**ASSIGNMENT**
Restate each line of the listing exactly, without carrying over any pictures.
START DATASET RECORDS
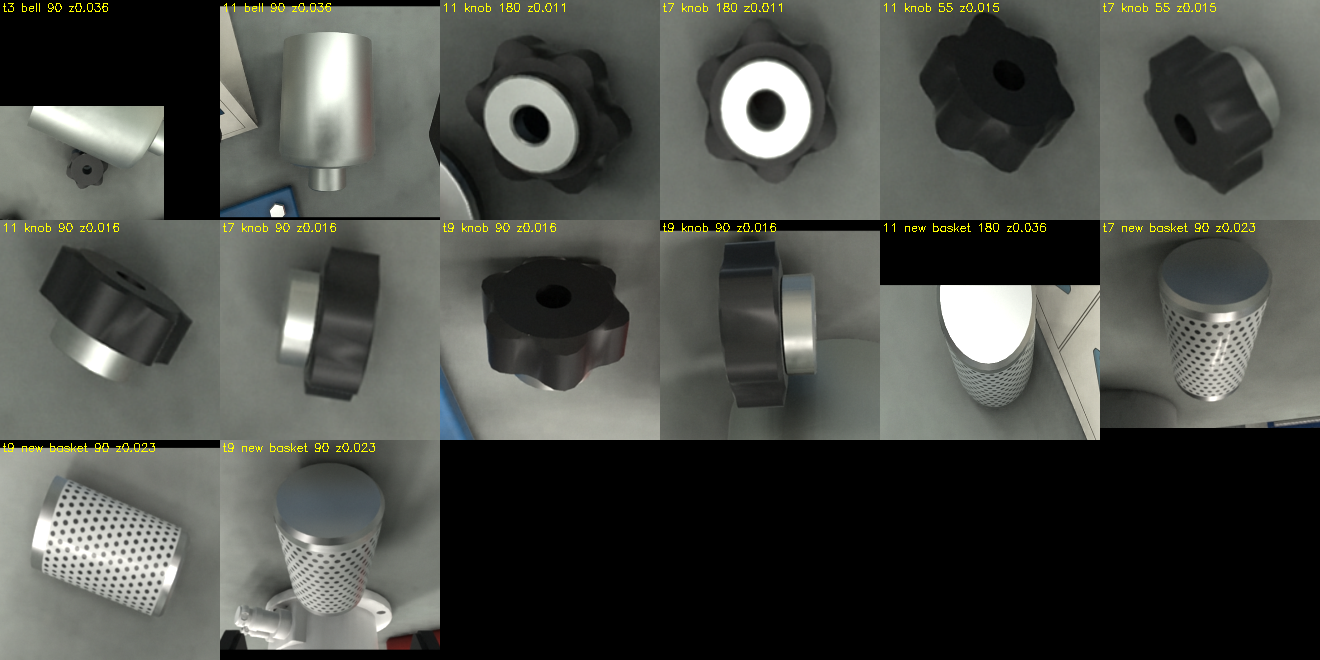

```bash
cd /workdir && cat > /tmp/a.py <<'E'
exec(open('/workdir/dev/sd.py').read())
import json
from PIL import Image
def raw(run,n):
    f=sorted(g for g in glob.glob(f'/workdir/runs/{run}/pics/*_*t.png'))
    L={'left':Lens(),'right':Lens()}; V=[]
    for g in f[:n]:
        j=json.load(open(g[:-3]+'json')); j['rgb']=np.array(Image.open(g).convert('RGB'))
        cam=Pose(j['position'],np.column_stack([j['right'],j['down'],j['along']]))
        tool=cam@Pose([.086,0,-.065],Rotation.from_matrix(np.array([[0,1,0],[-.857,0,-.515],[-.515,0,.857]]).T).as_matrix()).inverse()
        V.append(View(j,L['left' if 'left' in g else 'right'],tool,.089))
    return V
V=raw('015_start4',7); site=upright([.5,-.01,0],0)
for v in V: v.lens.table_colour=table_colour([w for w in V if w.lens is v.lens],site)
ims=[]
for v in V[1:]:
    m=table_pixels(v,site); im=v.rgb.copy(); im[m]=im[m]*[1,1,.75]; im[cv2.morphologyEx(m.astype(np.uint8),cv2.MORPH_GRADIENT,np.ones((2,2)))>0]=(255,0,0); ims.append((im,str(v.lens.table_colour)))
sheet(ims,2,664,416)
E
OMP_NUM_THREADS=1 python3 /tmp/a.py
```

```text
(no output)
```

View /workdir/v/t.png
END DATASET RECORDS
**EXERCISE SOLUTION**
```bash
cd /workdir && cat > /tmp/a.py <<'E'
exec(open('/workdir/dev/sd.py').read())
import json
from PIL import Image
def raw(run,n):
    f=sorted(g for g in glob.glob(f'/workdir/runs/{run}/pics/*_*t.png'))
    L={'left':Lens(),'right':Lens()}; V=[]
    for g in f[:n]:
        j=json.load(open(g[:-3]+'json')); j['rgb']=np.array(Image.open(g).convert('RGB'))
        cam=Pose(j['position'],np.column_stack([j['right'],j['down'],j['along']]))
        tool=cam@Pose([.086,0,-.065],Rotation.from_matrix(np.array([[0,1,0],[-.857,0,-.515],[-.515,0,.857]]).T).as_matrix()).inverse()
        V.append(View(j,L['left' if 'left' in g else 'right'],tool,.089))
    return V
V=raw('015_start4',7); site=upright([.5,-.01,0],0)
for v in V: v.lens.table_colour=table_colour([w for w in V if w.lens is v.lens],site)
ims=[]
for v in V[1:]:
    m=table_pixels(v,site); im=v.rgb.copy(); im[m]=im[m]*[1,1,.75]; im[cv2.morphologyEx(m.astype(np.uint8),cv2.MORPH_GRADIENT,np.ones((2,2)))>0]=(255,0,0); ims.append((im,str(v.lens.table_colour)))
sheet(ims,2,664,416)
E
OMP_NUM_THREADS=1 python3 /tmp/a.py
```

```text
(no output)
```

View /workdir/v/t.png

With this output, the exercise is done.